Das Drehbuch lieferte Grimme-Preisträgerin Dorothee Schön (2010 für „Frau Böhm sagt Nein“ und 2013 für „Der letzte schöne Tag“). Sie geht das ernste Thema Krebs als Komödie an und bietet dafür nicht nur den Hauptdarstellern viele komische Auftritte.
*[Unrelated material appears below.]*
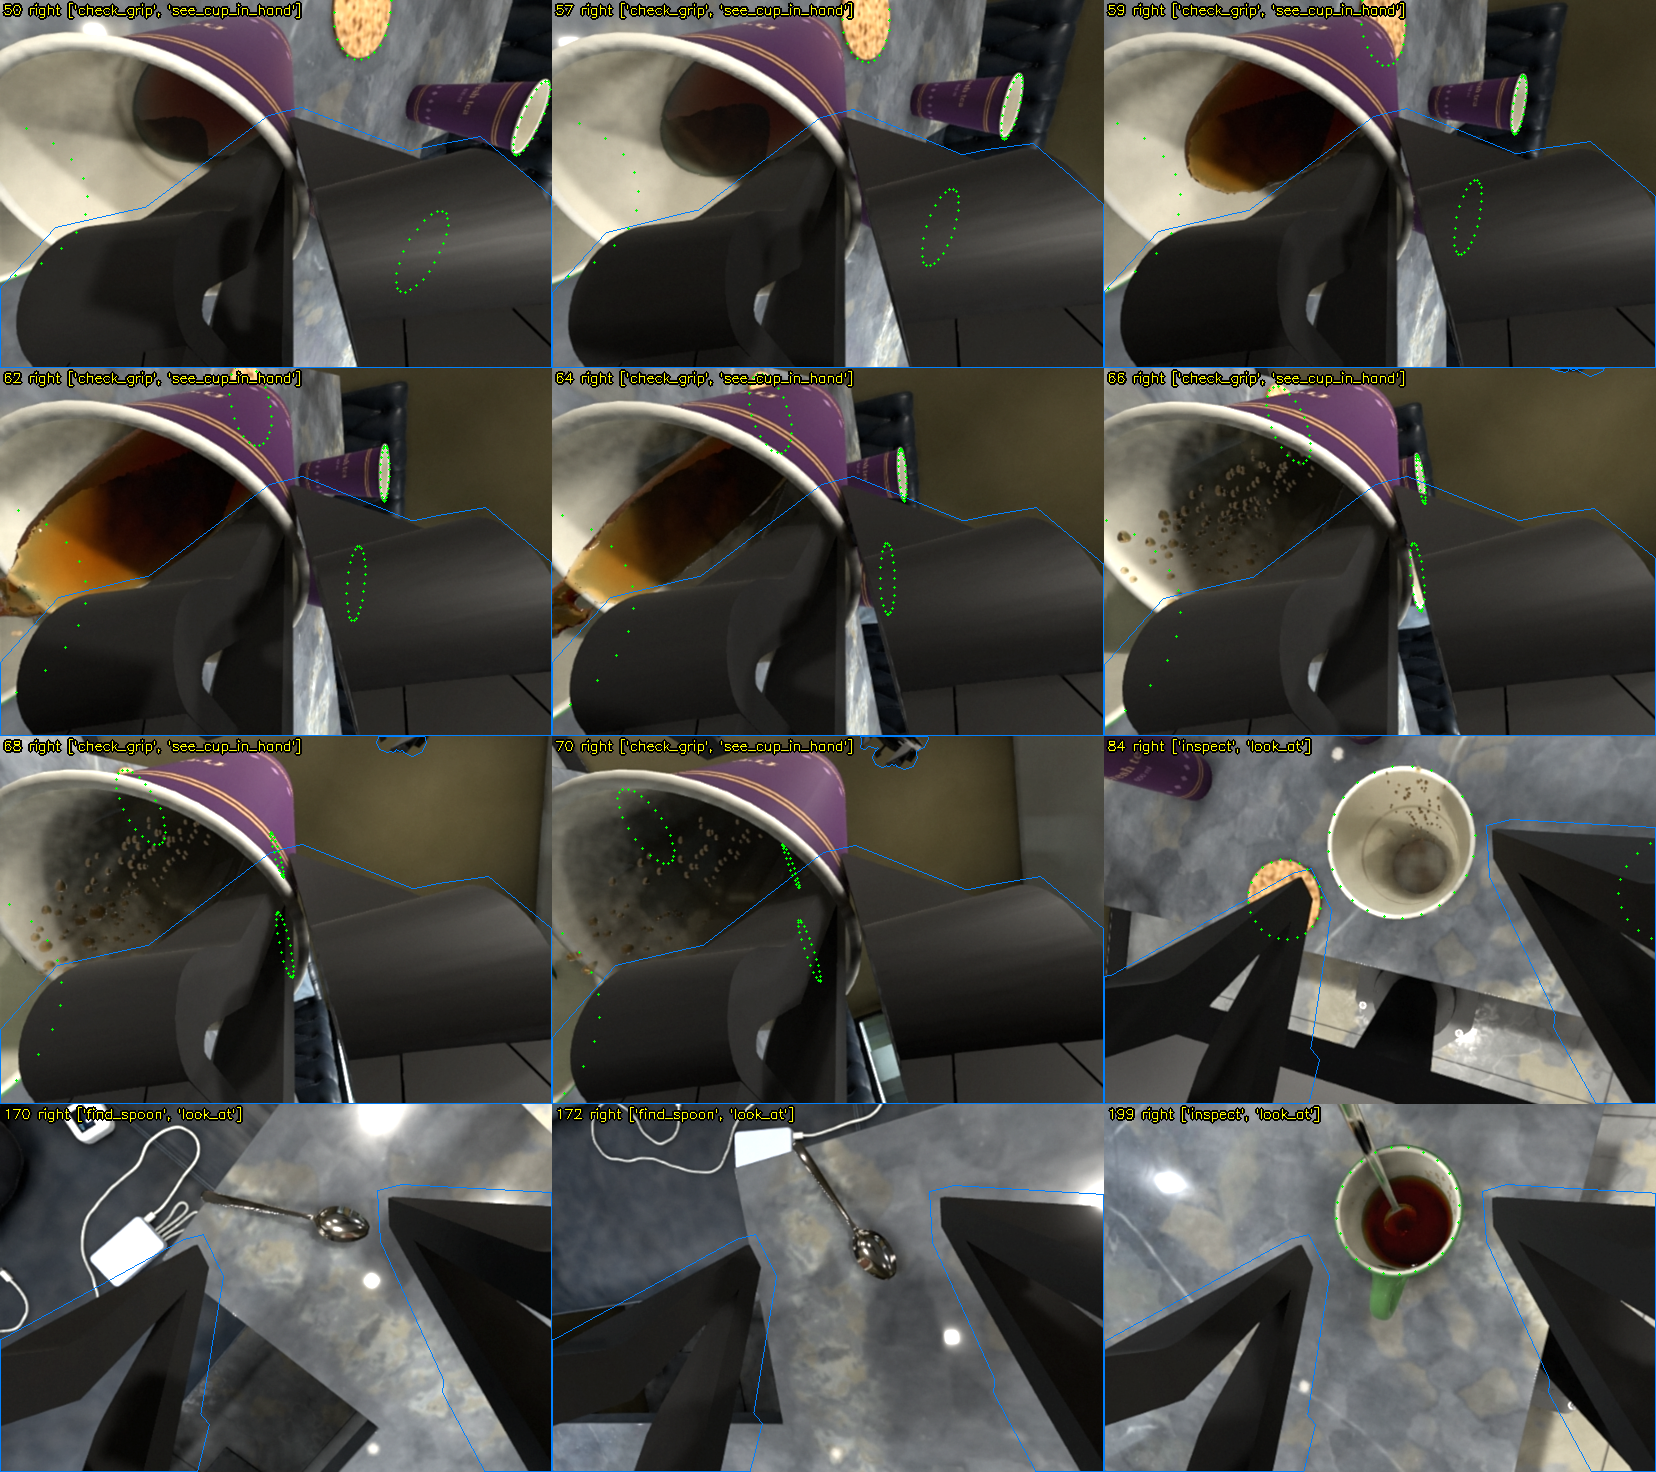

Prof. Boerne im OP-Hemdchen oder Mechthild Großmann als kettenrauchende Staatsanwältin mit extrem tiefer Stimme sind skurril, wenn im Nachbarbett der Patient mit Lungenkrebs auf seine Chemo-Therapie wartet. Gespielt wird die Nervensäge im Zweibettzimmer von Josef Ostendorf - herrlich überzogen als schnarchender Schlagerfan. Dorothee Schön will beim Thema Krebs Berührungsängste abbauen. „Gute Komödien haben einen tragischen Kern. Ich wünsche mir mehr Mut in diese Richtung. Krebspatienten, jedenfalls die, die ich kenne, würden das begrüßen“, sagte die Drehbuchautorin über die Produktion.

Das Duo aus Münster bietet 90 Minuten richtig gute Unterhaltung, und auch die Spannung ist für diesen ARD-Tatort kein notwendiges Übel. In der Jubiläumsfolge nahm zuletzt das Komödiantische zwischen dem Leiter der Gerichtsmedizin und dem Hauptkommissar einen sehr großen Stellenwert ein. Wenn dann die Pointen nicht sitzen, wird der Fernsehabend lang. Die Folge „Mord ist die beste Medizin“ aber spielt gekonnt mit Humor und Spannung. Prof. Boerne als Opfer - noch beduselt von der Vollnarkose - das passt. Und das Drehbuch sieht ein Herzschlag-Finale vor. Auch ganz junge Mordzeugen leben gefährlich - so lange der Täter nicht gefasst ist.